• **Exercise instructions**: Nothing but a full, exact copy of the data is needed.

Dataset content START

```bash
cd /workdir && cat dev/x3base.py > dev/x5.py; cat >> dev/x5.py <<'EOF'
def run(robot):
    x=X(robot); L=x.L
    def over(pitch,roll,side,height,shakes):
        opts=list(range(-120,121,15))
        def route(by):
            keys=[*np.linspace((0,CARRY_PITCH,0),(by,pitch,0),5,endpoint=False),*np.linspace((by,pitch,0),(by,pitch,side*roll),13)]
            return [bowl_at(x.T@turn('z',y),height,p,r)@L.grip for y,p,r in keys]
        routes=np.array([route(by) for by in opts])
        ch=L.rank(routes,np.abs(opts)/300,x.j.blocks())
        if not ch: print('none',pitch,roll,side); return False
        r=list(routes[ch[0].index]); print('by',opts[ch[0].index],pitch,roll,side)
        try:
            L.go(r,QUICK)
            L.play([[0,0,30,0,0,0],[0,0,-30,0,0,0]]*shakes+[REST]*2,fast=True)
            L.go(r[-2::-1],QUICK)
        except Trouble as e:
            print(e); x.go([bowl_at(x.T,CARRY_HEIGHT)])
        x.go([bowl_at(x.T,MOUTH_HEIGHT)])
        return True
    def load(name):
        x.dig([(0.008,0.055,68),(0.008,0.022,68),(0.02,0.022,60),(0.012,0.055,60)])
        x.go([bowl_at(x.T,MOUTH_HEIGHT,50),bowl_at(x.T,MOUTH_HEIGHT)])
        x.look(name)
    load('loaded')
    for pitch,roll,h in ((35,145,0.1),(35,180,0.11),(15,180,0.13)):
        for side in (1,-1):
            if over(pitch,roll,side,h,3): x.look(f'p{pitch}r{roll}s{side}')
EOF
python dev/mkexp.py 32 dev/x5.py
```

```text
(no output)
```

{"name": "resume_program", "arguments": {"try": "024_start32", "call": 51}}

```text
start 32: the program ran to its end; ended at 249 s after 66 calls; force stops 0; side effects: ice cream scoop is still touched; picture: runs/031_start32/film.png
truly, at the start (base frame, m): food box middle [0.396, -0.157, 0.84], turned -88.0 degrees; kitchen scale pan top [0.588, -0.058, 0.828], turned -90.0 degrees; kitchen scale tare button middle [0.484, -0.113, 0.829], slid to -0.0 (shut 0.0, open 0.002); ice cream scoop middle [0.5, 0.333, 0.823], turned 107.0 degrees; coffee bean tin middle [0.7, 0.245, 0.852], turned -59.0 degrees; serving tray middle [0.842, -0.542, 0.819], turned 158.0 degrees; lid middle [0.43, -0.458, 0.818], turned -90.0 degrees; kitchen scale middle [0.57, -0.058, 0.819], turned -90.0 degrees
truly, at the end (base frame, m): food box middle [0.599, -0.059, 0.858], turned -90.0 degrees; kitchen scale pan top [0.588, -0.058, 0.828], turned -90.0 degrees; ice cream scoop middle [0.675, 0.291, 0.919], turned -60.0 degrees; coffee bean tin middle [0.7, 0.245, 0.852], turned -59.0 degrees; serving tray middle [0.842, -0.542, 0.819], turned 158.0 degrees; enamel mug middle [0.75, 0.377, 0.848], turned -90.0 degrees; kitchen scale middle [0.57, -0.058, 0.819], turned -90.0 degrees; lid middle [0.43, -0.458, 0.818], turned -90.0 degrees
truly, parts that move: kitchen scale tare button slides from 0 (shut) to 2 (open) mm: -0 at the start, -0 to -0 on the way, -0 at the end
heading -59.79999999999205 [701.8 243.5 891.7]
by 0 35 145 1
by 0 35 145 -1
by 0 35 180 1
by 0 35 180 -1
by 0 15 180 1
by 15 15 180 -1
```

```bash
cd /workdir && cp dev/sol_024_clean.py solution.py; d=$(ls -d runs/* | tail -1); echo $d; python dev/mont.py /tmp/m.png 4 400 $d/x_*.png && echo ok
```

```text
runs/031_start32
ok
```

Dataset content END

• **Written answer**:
```bash
cd /workdir && cat dev/x3base.py > dev/x5.py; cat >> dev/x5.py <<'EOF'
def run(robot):
    x=X(robot); L=x.L
    def over(pitch,roll,side,height,shakes):
        opts=list(range(-120,121,15))
        def route(by):
            keys=[*np.linspace((0,CARRY_PITCH,0),(by,pitch,0),5,endpoint=False),*np.linspace((by,pitch,0),(by,pitch,side*roll),13)]
            return [bowl_at(x.T@turn('z',y),height,p,r)@L.grip for y,p,r in keys]
        routes=np.array([route(by) for by in opts])
        ch=L.rank(routes,np.abs(opts)/300,x.j.blocks())
        if not ch: print('none',pitch,roll,side); return False
        r=list(routes[ch[0].index]); print('by',opts[ch[0].index],pitch,roll,side)
        try:
            L.go(r,QUICK)
            L.play([[0,0,30,0,0,0],[0,0,-30,0,0,0]]*shakes+[REST]*2,fast=True)
            L.go(r[-2::-1],QUICK)
        except Trouble as e:
            print(e); x.go([bowl_at(x.T,CARRY_HEIGHT)])
        x.go([bowl_at(x.T,MOUTH_HEIGHT)])
        return True
    def load(name):
        x.dig([(0.008,0.055,68),(0.008,0.022,68),(0.02,0.022,60),(0.012,0.055,60)])
        x.go([bowl_at(x.T,MOUTH_HEIGHT,50),bowl_at(x.T,MOUTH_HEIGHT)])
        x.look(name)
    load('loaded')
    for pitch,roll,h in ((35,145,0.1),(35,180,0.11),(15,180,0.13)):
        for side in (1,-1):
            if over(pitch,roll,side,h,3): x.look(f'p{pitch}r{roll}s{side}')
EOF
python dev/mkexp.py 32 dev/x5.py
```

```text
(no output)
```

{"name": "resume_program", "arguments": {"try": "024_start32", "call": 51}}

```text
start 32: the program ran to its end; ended at 249 s after 66 calls; force stops 0; side effects: ice cream scoop is still touched; picture: runs/031_start32/film.png
truly, at the start (base frame, m): food box middle [0.396, -0.157, 0.84], turned -88.0 degrees; kitchen scale pan top [0.588, -0.058, 0.828], turned -90.0 degrees; kitchen scale tare button middle [0.484, -0.113, 0.829], slid to -0.0 (shut 0.0, open 0.002); ice cream scoop middle [0.5, 0.333, 0.823], turned 107.0 degrees; coffee bean tin middle [0.7, 0.245, 0.852], turned -59.0 degrees; serving tray middle [0.842, -0.542, 0.819], turned 158.0 degrees; lid middle [0.43, -0.458, 0.818], turned -90.0 degrees; kitchen scale middle [0.57, -0.058, 0.819], turned -90.0 degrees
truly, at the end (base frame, m): food box middle [0.599, -0.059, 0.858], turned -90.0 degrees; kitchen scale pan top [0.588, -0.058, 0.828], turned -90.0 degrees; ice cream scoop middle [0.675, 0.291, 0.919], turned -60.0 degrees; coffee bean tin middle [0.7, 0.245, 0.852], turned -59.0 degrees; serving tray middle [0.842, -0.542, 0.819], turned 158.0 degrees; enamel mug middle [0.75, 0.377, 0.848], turned -90.0 degrees; kitchen scale middle [0.57, -0.058, 0.819], turned -90.0 degrees; lid middle [0.43, -0.458, 0.818], turned -90.0 degrees
truly, parts that move: kitchen scale tare button slides from 0 (shut) to 2 (open) mm: -0 at the start, -0 to -0 on the way, -0 at the end
heading -59.79999999999205 [701.8 243.5 891.7]
by 0 35 145 1
by 0 35 145 -1
by 0 35 180 1
by 0 35 180 -1
by 0 15 180 1
by 15 15 180 -1
```

```bash
cd /workdir && cp dev/sol_024_clean.py solution.py; d=$(ls -d runs/* | tail -1); echo $d; python dev/mont.py /tmp/m.png 4 400 $d/x_*.png && echo ok
```

```text
runs/031_start32
ok
```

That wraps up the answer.